On the issue of stem cell research, Ponnuru is equally effective. For example, proponents of the deliberate destruction of embryos often quote statistics concerning the frequency of miscarriages to support their position. The author offers blistering responses such as, "The high natural death rate among ninety-year-olds does not make it all right to burn down nursing homes" and, "The tsunami that occurred in December 2004 does not mean that it’s okay to slaughter Asians." The average reader is probably left wondering just how long it took him to write such a pithy and quotable book. Other authors are left with a combination of sheer enjoyment and utter envy.

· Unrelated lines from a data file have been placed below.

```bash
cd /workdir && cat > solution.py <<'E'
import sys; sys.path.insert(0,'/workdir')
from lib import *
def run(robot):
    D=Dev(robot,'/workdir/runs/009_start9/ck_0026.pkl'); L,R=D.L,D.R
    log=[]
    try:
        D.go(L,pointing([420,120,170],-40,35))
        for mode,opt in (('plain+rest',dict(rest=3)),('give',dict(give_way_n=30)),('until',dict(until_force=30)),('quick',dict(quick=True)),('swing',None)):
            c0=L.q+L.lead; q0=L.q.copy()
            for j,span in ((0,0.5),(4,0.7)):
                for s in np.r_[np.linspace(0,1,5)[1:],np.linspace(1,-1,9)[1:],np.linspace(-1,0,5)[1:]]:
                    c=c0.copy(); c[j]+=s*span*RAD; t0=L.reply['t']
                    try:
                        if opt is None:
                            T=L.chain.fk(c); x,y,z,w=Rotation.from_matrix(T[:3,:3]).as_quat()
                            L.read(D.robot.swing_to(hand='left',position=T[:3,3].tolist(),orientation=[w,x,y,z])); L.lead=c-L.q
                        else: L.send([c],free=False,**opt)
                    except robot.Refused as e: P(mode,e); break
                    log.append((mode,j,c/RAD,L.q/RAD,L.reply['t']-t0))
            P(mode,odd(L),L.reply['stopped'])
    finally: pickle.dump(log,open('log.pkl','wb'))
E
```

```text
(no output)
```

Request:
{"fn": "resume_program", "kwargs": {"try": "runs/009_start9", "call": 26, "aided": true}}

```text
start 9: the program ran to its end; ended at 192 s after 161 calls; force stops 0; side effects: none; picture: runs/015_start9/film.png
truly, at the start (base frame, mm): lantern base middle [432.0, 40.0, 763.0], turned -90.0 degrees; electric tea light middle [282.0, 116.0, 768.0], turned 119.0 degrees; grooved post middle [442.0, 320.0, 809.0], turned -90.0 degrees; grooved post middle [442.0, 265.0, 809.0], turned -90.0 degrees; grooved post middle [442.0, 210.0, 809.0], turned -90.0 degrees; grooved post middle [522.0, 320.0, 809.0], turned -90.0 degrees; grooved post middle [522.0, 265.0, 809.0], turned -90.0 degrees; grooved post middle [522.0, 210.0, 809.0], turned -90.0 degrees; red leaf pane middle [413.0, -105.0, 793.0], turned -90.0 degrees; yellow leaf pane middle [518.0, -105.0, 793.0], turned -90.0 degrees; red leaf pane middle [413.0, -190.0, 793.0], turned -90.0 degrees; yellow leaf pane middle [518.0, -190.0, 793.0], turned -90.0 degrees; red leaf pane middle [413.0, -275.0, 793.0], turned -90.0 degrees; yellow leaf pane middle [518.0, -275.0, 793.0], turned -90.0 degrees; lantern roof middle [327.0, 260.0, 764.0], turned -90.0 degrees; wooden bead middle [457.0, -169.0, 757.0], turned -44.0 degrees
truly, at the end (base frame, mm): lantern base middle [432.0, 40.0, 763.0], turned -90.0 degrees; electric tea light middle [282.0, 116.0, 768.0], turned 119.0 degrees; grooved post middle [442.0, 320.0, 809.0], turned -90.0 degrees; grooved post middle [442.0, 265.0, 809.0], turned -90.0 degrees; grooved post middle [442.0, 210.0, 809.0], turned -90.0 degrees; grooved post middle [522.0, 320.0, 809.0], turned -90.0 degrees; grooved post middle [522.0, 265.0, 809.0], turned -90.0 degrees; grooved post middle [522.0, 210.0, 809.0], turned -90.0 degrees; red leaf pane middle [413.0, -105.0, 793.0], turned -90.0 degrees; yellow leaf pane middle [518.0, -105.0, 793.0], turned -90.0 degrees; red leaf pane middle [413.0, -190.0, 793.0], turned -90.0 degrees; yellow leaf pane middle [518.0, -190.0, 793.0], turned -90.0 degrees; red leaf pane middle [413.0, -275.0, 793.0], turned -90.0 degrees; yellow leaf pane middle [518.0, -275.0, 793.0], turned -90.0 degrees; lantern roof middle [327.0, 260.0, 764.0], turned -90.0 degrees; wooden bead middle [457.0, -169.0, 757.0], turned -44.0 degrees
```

Another positive aspect of this book comes from the author’s tendency to pose just the right questions, explicitly and implicitly, to supporters of the party of death. Some examples follow:

  • In 1871, the New York Times described the abortionist’s trade as "a systematic business in wholesale murder." What has happened since to change that view?
  • Millions thought that it was right to disconnect Terri Schiavo’s feeding tube so that she would starve to death. Would it be okay to remove her usable organs before removing the tube?
  • Joycelyn Elders once told Congress, "The number of Down’s Syndrome infants in Washington state in 1976 was 64% lower than it would have been without legal abortion." Why did that remark not keep her from being nominated and confirmed as surgeon general of the United States? Did people not understand what she was saying?
  • The New York Times refrains from using the term "partial-birth abortion" - ostensibly because it is not a "medical" term. Why, then, do they use the terms "heart attack" and "female genital mutilation"?

Of course, the answers to these questions are fairly obvious to Republicans - and I suspect they are obvious to most Democrats, too. Armed with the facts and logic of this great book, the former can breathe life into a political climate long devoid of serious intellectual debate. For the latter, the facts and logic may prove to be deadly.